Au Royaume-Uni, pour la première fois de leur histoire, des dizaines de milliers d’infirmières et les ambulanciers font grève pour dénoncer la destruction du service public de santé. Une vague de contestation parcourt le monde du travail.

photo du syndicat Unite, @UniteSharon

C’est une première historique. Le 15 décembre, 100'000 infirmières et infirmiers mènent, à l’appel de leur syndicat, le Royal College of Nursing (RCN), une première journée de grève dans 53 hôpitaux du service public de santé britannique, le National Health Service (NHS). Une deuxième journée de débrayage devrait suivre, le 20 décembre. Le 21, ce sera au tour des ambulancières et ambulanciers d’entrer dans la danse. Selon la centrale syndicale GMB, ils et elles seront 10'000 à faire grève en Angleterre et dans le Pays de Galle.

Appauvrissement général
Un mouvement d’ampleur secoue le service de santé publique britannique. Les salarié·e·s et leurs syndicats demandent des hausses de salaires supérieures à l’inflation (plus de 11% sur une année en octobre), alors que l’employeur propose 5% - selon le ministre conservateur de la santé, Stephen Barclay, le pays traverserait une « période difficile pour tout le monde », et les demandes syndicales seraient « inabordables ». Il faut préciser que les rémunérations ont baissé de manière drastique dans le secteur de santé britannique: depuis 2010, le salaire réel du personnel infirmier a par exemple plongé de 20%. « Nous avons ici un groupe d’infirmières qui font le tour de Liverpool à la recherche de magasins de charité, dans le but de pouvoir acheter des jouets pour leurs enfants à Noël », indiquait Carmel O’Boyle, infirmière dans la ville de Liverpool, mettant le doigt sur la détresse qui touche ses collègues [1]. La situation est si critique qu’un hôpital sur quatre a mis en place des banques alimentaires pour soutenir son personnel [2].

Sauver le NHS
Mais les revendications ne s’arrêtent pas là. « Cette grève, ce n’est pas juste pour les revenus, il s’agit de sauver le système de santé public.

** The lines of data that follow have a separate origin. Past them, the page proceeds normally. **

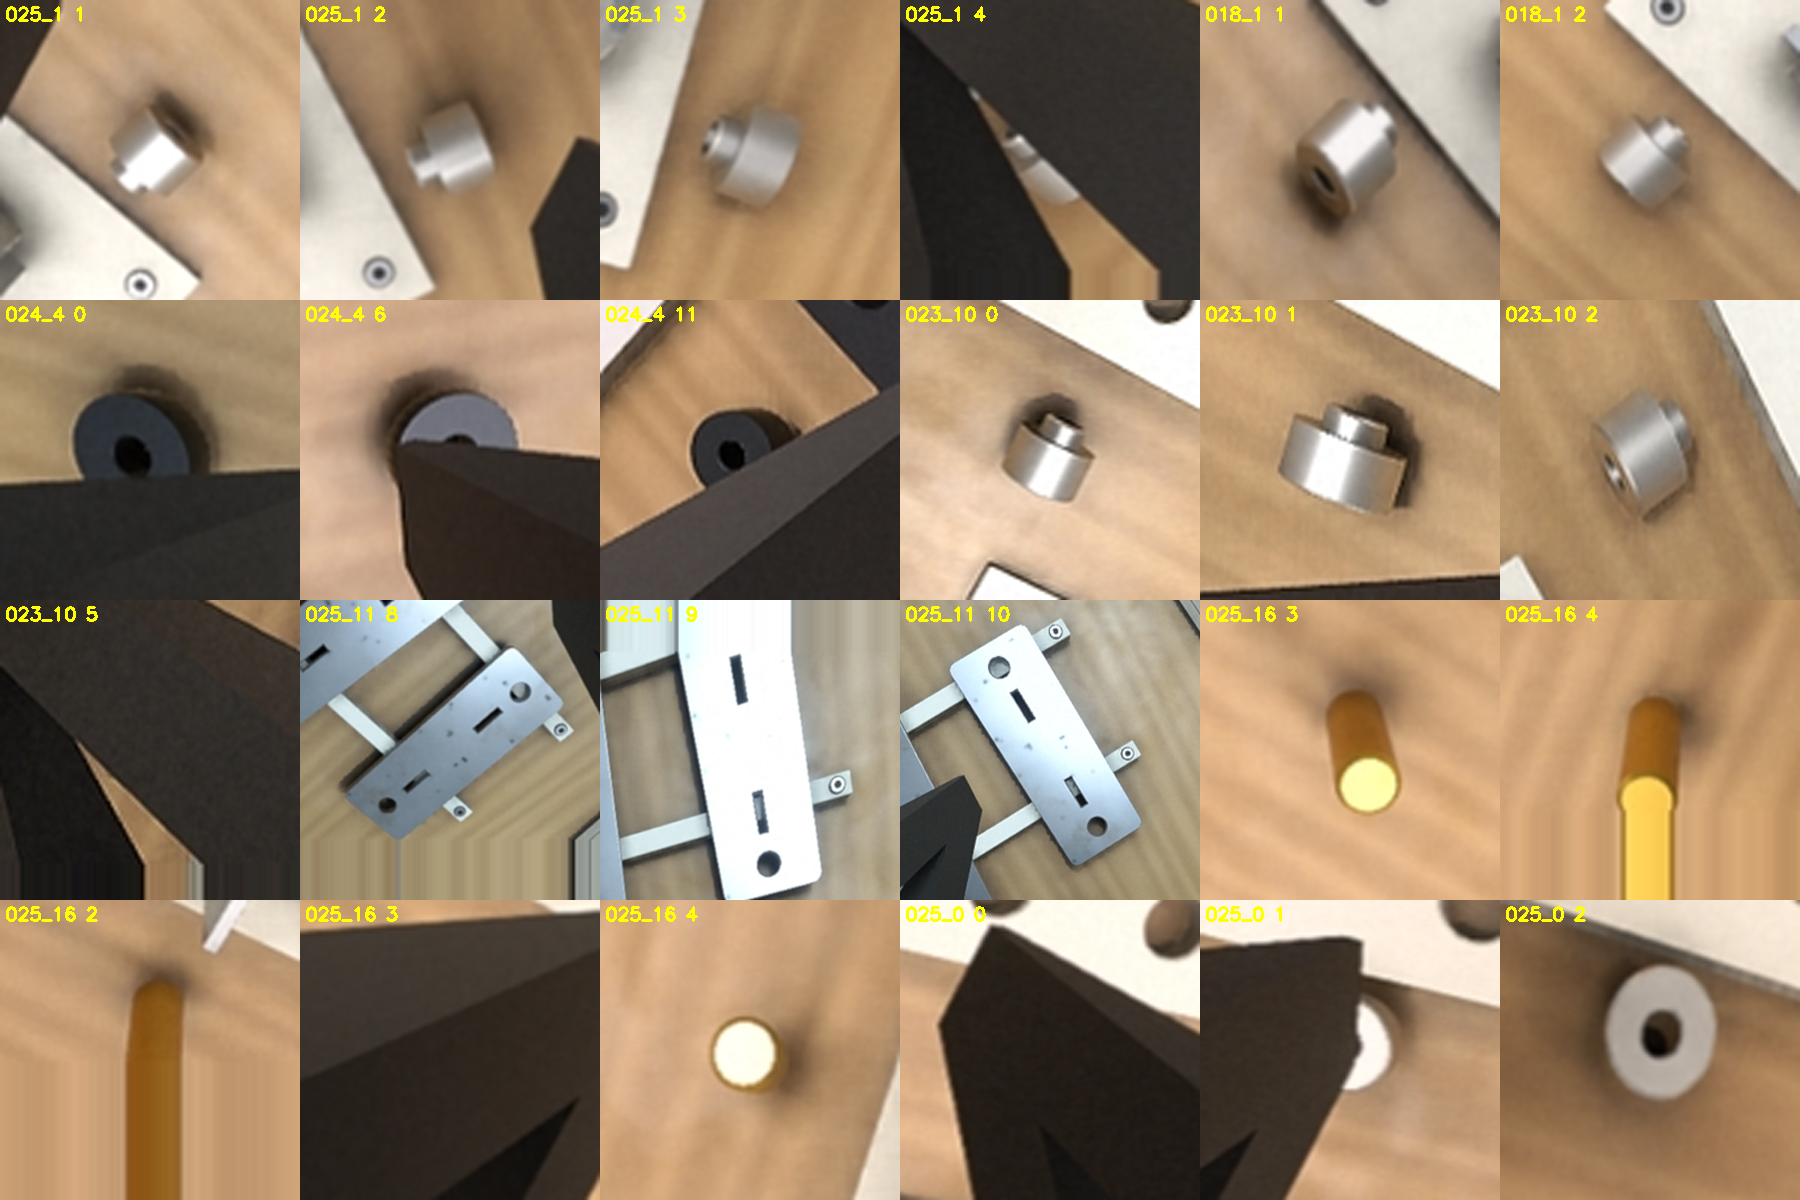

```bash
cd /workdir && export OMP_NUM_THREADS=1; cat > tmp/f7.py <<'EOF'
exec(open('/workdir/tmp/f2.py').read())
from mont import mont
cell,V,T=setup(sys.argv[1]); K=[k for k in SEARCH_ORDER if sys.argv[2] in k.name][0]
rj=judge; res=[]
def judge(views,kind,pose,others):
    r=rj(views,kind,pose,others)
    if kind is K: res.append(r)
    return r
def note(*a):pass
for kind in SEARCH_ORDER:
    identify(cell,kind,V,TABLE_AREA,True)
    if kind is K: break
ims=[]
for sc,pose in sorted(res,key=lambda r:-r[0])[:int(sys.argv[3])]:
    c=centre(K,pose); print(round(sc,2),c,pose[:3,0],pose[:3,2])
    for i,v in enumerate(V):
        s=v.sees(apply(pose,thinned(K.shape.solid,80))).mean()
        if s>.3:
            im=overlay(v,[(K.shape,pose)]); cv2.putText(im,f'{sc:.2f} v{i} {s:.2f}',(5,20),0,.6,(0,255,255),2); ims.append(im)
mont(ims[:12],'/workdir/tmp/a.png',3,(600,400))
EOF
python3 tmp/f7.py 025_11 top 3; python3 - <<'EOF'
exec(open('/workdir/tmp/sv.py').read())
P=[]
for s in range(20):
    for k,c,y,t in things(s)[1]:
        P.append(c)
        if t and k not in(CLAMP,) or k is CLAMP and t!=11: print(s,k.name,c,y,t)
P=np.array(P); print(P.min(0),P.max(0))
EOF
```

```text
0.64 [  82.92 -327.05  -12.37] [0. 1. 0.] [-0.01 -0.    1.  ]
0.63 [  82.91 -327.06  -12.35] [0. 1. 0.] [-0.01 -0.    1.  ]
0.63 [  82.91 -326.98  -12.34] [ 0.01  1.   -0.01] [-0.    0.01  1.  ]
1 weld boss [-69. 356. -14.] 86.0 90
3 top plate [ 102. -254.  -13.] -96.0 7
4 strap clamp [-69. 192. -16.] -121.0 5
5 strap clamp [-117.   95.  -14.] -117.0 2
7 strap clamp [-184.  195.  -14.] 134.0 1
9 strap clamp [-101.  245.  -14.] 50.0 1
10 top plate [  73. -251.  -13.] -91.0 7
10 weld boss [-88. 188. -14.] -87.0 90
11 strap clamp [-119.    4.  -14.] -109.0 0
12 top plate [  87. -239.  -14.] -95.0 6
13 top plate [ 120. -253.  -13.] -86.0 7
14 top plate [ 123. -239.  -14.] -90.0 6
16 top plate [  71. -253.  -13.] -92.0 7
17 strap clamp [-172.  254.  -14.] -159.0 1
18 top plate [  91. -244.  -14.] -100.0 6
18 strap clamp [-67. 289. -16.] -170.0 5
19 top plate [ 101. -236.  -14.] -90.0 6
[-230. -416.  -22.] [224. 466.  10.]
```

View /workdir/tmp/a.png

Le NHS est en train de s’effondrer. Nous n’arrivons pas à recruter et à retenir le personnel, car les salaires sont si bas » explique Jason Kirkham, ambulancier et militant du syndicat Unite [3]. « Après 12 ans de coupes contre le secteur de santé et les salaires, les salarié·e·s du NHS en ont marre. La dernière chose dont ils et elles ont envie, c’est de faire grève. Mais le gouvernement ne leur laisse pas le choix », ajoute Rachel Harrison, secrétaire national du syndicat GMB. Aux yeux de ses employé·e·s, c’est donc la survie du NHS qui est en jeu.

Universel et gratuit le NHS, avec 1,6 million de salarié·e·s, est une véritable institution au Royaume-Uni. Le sous-financement, les coupes dans les salaires réels, l’augmentation du stress au travail et trois années de Covid l’ont pourtant laissé exsangue. Selon le RCN, il manque aujourd’hui 47'000 postes infirmiers et 130'000 emplois dans la santé, rien qu’en Angleterre.

Ces carences se sont combinées à des manquements dans le secteur des services sociaux et au sous-investissement dans les équipements, aboutissant à créer des listes d’attente démesurées dans les hôpitaux, y compris pour les soins d’urgence – avec des ambulances stationnant devant les hôpitaux en attendant que les patient·e·s y soient admis·e·s.

Un million de grévistes en décembre
La colère sociale ne s’arrête pas à la santé. « Plus d’un million de travailleurs et travailleuses s’apprêtent à faire grève, entre les 12 et 31 décembre, à l’appel de leurs différentes centrales syndicales, risquant de paralyser une partie du pays pendant les fêtes de fin d’année »[4]. Le 16 décembre, les bagagistes de l’aéroport de Heathrow mèneront une grève de 72 heures. Les 22 et le 23 décembre, ce sera au tour du personnel de nettoyage des trains. Ils seront accompagnés des salarié·e·s des autoroutes, puis des douaniers. Du 24 au 27 décembre, ce seront les employé·e·s du réseau ferroviaire qui débraieront. Les 115'000 salarié·e·s du service public postal mènent de leur côté des actions de grève depuis le 9 décembre. Tous revendiquent des hausses de salaires à la hauteur de l’inflation et dénoncent un appauvrissement général, conséquence de la cure d’austérité imposée depuis 2010.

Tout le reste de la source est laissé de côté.